A federal appeals court blocked a ruling by a federal judge who had re-issued a nationwide injunction despite being advised not to do so unless he re-evaluated his original ruling.
The 9th Circuit Court of Appeals said in an administrative order that a Sept. 9 ruling from U.S. District Court Judge Jon Tigar that Tigar’s ruling was too broad, striking down the injunction.
It was the latest clash between Tigar and the court.
Tigar initially ruled in July that a Trump administration policy denying asylum to applicants if they declined to apply for asylum in a country they passed through before reaching the United States was likely against the law, issuing a nationwide injunction to halt the policy across the nation. Since the policy dealt with migrants reaching the southern border, the injunction halted it in California, New Mexico, Arizona, and Texas.
“The district court clearly erred by failing to consider whether nationwide relief is necessary to remedy Plaintiffs’ alleged harms,” the ruling stated. “And, based on the limited record before us, we do not believe a nationwide injunction is justified.”
The ruling removed the injunction from New Mexico and Texas, which are not within the 9th Circuit.
It said that Tigar could restore the injunction if he “further develop the record in support of a preliminary injunction” stretching outside the 9th Circuit.
He wrote that, in his opinion, the appeals court ruling “did not provide instructions” for how he would go about developing the record but “the most plausible reading” of the ruling “is that it grants” him jurisdiction “to consider the augmented record in its totality and, based on that record, affirm or disaffirm the nationwide scope of its prior order.”
He said that without a nationwide injunction, the plaintiffs wouldn’t get complete relief.
One example he used was the Innovation Law Lab, a nonprofit focused on helping immigrants and refugees. If the injunction was not reimposed, the organization would “have to redesign its workshops and templates and ‘devote significant time to re-training … volunteers’” if its clients moved into and out of the 9th Circuit as their asylum cases work their way through the courts.
The group would also struggle to deal with the asylum policy in New Mexico and Texas because their clients would have to apply for withholding of removal or relief, not asylum, which “have a higher standard of proof than asylum,” making the cases more time-consuming.
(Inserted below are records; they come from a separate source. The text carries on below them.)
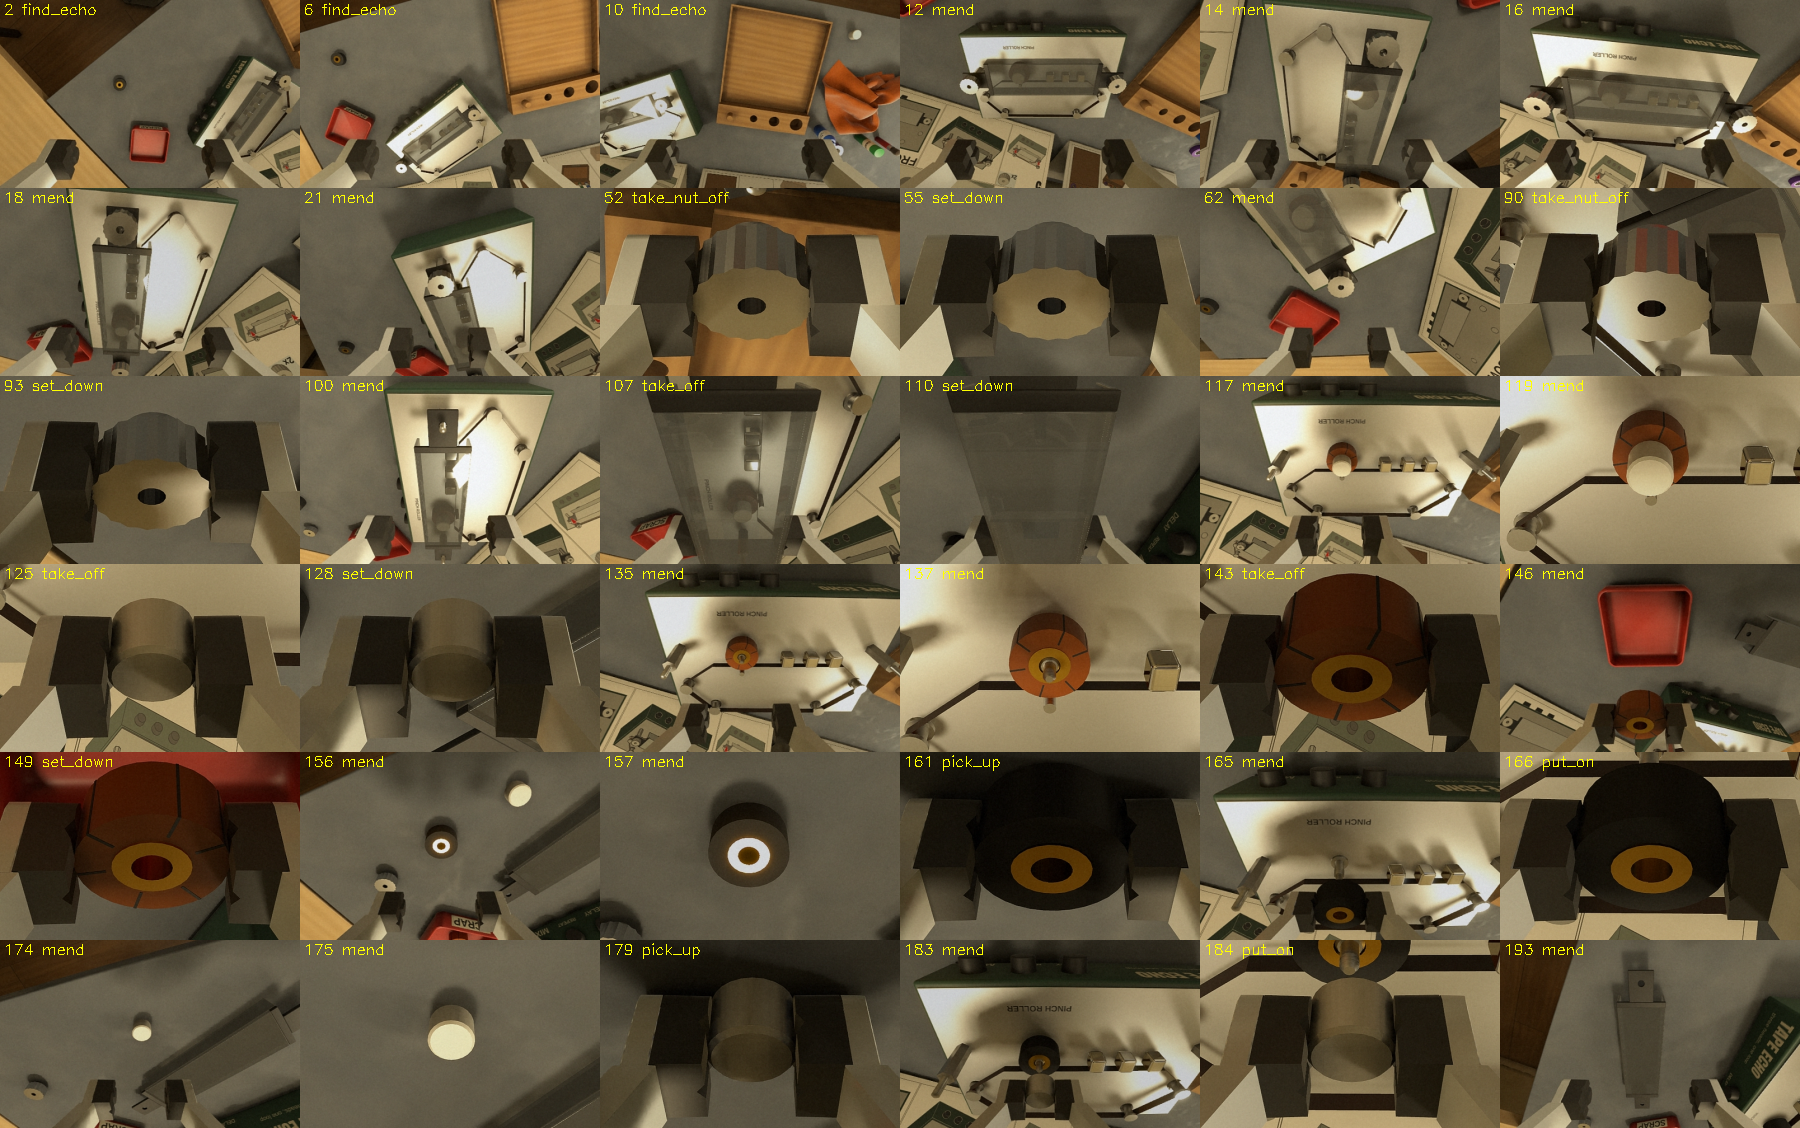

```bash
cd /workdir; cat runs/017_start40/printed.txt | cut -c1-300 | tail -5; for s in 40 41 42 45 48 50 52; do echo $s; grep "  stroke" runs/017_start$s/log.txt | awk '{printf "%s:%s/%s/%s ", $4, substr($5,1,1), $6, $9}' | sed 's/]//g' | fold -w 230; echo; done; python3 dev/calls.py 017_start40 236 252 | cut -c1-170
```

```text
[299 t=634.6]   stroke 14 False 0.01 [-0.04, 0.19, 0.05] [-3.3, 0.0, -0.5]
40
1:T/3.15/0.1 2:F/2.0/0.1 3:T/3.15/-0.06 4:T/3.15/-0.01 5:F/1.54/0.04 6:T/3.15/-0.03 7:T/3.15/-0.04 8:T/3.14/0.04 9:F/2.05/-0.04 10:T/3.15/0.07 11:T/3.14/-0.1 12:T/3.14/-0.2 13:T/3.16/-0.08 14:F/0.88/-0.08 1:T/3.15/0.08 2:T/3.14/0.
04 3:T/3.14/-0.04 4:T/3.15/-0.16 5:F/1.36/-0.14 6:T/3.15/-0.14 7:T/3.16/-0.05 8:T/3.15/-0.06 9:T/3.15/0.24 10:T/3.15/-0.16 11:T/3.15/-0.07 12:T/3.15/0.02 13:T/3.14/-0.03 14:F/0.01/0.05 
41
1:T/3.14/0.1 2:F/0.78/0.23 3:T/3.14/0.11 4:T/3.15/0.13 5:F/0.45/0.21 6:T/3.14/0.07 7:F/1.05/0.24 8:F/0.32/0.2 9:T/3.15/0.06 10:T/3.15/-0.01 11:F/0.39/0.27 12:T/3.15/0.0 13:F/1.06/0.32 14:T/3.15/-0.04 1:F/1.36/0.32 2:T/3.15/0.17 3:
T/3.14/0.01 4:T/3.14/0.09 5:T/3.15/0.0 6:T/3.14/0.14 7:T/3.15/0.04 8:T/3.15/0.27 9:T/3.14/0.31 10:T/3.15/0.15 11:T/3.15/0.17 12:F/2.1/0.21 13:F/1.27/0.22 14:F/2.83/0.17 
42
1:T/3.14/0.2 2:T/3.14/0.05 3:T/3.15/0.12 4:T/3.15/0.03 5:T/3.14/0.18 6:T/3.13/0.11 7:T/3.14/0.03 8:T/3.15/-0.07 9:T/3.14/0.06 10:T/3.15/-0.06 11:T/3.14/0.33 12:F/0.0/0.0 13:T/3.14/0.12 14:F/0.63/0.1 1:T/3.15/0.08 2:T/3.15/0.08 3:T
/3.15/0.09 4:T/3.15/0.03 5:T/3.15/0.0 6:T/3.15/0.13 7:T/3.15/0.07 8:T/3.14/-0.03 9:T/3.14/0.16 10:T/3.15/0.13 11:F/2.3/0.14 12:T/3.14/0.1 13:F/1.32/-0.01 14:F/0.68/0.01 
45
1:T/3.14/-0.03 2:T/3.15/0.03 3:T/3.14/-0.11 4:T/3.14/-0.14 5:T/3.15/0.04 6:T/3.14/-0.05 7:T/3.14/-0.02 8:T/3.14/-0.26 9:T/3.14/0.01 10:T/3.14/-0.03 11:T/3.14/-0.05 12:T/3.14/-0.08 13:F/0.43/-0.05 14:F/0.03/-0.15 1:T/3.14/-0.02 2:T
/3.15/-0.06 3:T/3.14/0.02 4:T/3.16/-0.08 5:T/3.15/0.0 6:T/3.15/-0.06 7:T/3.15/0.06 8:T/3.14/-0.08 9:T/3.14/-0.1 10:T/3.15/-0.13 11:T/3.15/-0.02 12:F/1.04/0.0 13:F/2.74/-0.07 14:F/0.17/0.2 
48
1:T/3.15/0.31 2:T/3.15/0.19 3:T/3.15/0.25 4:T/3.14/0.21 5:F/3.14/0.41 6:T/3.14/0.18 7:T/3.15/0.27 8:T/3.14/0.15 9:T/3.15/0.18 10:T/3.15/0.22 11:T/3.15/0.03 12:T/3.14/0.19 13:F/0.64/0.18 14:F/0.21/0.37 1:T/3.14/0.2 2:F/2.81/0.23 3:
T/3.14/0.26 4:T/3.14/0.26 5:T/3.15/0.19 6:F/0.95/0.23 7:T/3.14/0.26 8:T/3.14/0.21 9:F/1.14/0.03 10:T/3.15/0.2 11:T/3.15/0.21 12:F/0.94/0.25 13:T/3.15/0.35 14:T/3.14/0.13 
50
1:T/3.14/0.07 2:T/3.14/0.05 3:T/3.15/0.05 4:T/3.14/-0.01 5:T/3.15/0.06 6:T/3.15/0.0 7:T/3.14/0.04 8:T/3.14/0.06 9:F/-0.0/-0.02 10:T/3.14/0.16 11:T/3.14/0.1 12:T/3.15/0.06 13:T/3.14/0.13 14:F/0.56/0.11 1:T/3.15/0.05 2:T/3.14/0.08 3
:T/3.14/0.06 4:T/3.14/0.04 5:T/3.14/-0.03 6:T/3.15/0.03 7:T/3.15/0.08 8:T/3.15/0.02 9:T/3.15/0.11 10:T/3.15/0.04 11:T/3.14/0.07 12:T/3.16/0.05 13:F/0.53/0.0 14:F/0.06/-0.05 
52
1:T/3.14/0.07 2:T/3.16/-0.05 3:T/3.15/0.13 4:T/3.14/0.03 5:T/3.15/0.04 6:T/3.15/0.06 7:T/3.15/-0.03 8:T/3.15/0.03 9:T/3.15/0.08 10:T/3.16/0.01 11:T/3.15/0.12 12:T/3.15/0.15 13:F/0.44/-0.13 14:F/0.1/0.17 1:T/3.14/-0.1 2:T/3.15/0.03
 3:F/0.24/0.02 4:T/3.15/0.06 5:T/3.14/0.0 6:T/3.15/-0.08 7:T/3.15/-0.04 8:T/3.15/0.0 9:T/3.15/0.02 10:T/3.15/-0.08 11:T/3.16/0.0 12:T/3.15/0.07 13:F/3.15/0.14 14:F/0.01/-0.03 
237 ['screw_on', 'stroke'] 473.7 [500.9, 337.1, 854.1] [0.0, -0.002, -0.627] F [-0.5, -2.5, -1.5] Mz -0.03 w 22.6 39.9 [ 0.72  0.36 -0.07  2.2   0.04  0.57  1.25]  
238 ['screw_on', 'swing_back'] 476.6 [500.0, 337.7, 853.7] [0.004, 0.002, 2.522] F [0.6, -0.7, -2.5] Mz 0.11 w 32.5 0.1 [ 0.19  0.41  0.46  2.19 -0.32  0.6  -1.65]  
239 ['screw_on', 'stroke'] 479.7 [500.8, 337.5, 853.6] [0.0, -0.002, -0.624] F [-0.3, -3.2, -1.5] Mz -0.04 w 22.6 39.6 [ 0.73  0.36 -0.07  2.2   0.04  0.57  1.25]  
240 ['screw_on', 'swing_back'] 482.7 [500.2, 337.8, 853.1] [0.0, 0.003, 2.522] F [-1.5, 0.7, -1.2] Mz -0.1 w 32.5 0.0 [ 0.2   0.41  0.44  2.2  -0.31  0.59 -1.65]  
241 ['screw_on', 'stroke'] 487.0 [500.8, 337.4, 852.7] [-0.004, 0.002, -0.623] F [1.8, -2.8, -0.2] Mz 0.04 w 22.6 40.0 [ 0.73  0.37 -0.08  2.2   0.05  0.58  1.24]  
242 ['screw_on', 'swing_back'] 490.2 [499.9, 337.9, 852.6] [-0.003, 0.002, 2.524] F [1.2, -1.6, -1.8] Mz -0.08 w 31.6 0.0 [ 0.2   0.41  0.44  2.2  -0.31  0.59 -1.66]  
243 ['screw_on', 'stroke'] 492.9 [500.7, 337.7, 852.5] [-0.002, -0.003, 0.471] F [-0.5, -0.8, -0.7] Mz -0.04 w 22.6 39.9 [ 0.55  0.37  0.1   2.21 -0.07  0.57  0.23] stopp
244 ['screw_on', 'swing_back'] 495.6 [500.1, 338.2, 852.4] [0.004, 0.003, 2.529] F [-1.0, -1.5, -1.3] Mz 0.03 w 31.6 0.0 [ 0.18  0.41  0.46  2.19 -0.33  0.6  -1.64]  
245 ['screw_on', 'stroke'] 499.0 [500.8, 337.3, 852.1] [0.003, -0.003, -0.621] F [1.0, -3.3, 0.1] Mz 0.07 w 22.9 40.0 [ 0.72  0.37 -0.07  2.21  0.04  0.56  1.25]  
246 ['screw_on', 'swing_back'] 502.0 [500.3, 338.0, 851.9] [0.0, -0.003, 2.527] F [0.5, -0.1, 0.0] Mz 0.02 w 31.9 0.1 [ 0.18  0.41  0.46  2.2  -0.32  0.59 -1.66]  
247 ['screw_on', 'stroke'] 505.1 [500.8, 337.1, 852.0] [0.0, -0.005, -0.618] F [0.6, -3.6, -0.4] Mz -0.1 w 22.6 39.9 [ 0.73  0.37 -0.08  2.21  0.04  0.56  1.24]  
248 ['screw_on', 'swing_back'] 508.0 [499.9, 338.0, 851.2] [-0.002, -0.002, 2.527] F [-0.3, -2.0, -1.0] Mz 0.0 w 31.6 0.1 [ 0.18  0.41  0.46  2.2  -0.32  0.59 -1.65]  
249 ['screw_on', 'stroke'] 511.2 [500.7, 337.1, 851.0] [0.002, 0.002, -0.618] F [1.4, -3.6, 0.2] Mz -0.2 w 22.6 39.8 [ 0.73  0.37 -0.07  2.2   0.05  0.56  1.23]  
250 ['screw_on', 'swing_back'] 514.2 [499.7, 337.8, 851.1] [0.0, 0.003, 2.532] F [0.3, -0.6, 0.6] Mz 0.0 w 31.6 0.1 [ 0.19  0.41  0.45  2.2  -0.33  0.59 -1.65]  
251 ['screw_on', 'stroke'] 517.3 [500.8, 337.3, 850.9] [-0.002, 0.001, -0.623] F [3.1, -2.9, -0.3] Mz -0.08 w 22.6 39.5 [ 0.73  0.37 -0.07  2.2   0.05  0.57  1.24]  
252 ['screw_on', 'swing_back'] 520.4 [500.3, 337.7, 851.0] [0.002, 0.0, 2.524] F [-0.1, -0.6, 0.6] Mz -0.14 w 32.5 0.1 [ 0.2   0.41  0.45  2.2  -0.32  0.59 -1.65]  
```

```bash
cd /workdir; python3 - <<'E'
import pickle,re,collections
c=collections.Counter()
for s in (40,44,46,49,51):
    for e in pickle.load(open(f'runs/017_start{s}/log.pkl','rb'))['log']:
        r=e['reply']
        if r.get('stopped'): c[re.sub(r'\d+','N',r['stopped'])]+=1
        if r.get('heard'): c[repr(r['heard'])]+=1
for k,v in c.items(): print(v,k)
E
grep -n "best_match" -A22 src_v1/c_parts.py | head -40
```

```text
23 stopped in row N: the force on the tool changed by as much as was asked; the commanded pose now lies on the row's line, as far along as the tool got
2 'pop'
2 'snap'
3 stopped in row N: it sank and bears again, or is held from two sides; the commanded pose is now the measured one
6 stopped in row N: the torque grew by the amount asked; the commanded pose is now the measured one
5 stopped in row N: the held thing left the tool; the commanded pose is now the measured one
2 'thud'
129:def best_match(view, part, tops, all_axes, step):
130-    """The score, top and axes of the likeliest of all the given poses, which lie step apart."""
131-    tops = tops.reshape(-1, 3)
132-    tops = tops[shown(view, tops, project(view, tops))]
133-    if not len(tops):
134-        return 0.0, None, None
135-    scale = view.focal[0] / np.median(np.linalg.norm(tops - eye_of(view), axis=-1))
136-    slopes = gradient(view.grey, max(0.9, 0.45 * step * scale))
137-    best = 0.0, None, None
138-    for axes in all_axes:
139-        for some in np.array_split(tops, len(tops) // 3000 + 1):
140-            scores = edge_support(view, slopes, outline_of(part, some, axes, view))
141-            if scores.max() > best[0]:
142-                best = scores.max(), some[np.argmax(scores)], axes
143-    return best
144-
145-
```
In the order, the appeals court rolled back the nationwide injunction once again, meaning it will not apply for now to New Mexico and Texas.
Defendants in the case, which includes Attorney General William Barr, had filed an emergency motion to the appeals court for an administrative stay.
The 9th Circuit has shifted from being a liberal bastion to a more balanced court under President Donald Trump, who has successfully appointed seven judges to the circuit, making the composition of judges 16 appointed by Democrats and 12 appointed by Republicans.
The number of nationwide injunctions has skyrocketed in recent years as judges seek to block policies put into place by the administration of Trump.
Speaking to reporters on Tuesday, Trump reacted to Tigar’s reimposition of the injunction, calling it “very unfair.”
“I don’t think it should be allowed,” he said.
White House Press Secretary Stephanie Grisham said in a statement that one judge making a decision for the entire country shouldn’t happen, noting that the administration’s request for the Supreme Court to block the injunction was still pending. Supreme Court Justice Clarence Thomas said last year that the court would have to address the legality of such injunctions if they continued to be such a popular tool among federal judges.